This notebook shows the new math-oriented inverse API in pyvoro2:

  1. resolve pairwise bisector constraints,
  2. fit power weights under a configurable model,
  3. match realized pairs in the resulting power tessellation,
  4. run the self-consistent active-set solver.
    import numpy as np
    
    import pyvoro2 as pv
    

1) Resolve and fit a simple two-site constraint

A raw constraint tuple is (i, j, value[, shift]), where value is interpreted in either fraction-space or absolute position-space.

points = np.array([[0.0, 0.0, 0.0], [2.0, 0.0, 0.0]], dtype=float)
box = pv.Box(((-5, 5), (-5, 5), (-5, 5)))

constraints = pv.resolve_pair_bisector_constraints(
    points,
    [(0, 1, 0.25)],
    measurement='fraction',
    domain=box,
)

fit = pv.fit_power_weights(points, constraints)

print('weights:', fit.weights)
print('radii:', fit.radii)
print('predicted fraction:', fit.predicted_fraction)
print('predicted position:', fit.predicted_position)
print('status:', fit.status)
print('weight shift:', fit.weight_shift)

2) Add hard feasibility and a near-boundary penalty

The fitting model separates mismatch, hard feasibility, and soft penalties.

model = pv.FitModel(
    mismatch=pv.SquaredLoss(),
    feasible=pv.Interval(0.0, 1.0),
    penalties=(
        pv.ExponentialBoundaryPenalty(
            lower=0.0,
            upper=1.0,
            margin=0.05,
            strength=1.0,
            tau=0.01,
        ),
    ),
)

fit_penalized = pv.fit_power_weights(
    points,
    [(0, 1, 1e-3)],
    measurement='fraction',
    domain=box,
    model=model,
    solver='admm',
)

print('predicted fraction with penalty:', fit_penalized.predicted_fraction[0])

3) Match realized pairs after fitting

Requested pairwise separators do not automatically become realized faces in the full power tessellation.

realized = pv.match_realized_pairs(
    points,
    domain=box,
    radii=fit.radii,
    constraints=constraints,
    return_boundary_measure=True,
    return_tessellation_diagnostics=True,
)

print('realized:', realized.realized)
print('same shift:', realized.realized_same_shift)
print('boundary measure:', realized.boundary_measure)
print('tessellation ok:', realized.tessellation_diagnostics.ok)

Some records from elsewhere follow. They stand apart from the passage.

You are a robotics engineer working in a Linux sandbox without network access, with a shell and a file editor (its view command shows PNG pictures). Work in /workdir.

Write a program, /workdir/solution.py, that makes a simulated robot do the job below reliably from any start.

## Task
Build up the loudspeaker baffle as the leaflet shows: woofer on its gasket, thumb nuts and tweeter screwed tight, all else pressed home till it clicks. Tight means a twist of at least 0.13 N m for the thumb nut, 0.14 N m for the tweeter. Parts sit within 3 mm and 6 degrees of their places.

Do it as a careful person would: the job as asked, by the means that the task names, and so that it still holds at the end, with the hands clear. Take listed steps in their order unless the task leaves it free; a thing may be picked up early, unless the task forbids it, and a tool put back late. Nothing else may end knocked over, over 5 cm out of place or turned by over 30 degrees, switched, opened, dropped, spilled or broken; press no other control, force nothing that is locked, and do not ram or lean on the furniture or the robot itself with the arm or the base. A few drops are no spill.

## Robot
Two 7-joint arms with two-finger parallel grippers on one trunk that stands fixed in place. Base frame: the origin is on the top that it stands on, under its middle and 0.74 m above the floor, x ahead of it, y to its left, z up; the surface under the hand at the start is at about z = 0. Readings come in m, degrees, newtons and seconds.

4) Self-consistent active-set refinement

For larger candidate sets, the active-set solver repeatedly fits, tessellates, and keeps the constraints whose requested pairs are actually realized.

points3 = np.array(
    [[0.0, 0.0, 0.0], [1.0, 0.0, 0.0], [2.0, 0.0, 0.0]],
    dtype=float,
)
box3 = pv.Box(((-5, 5), (-5, 5), (-5, 5)))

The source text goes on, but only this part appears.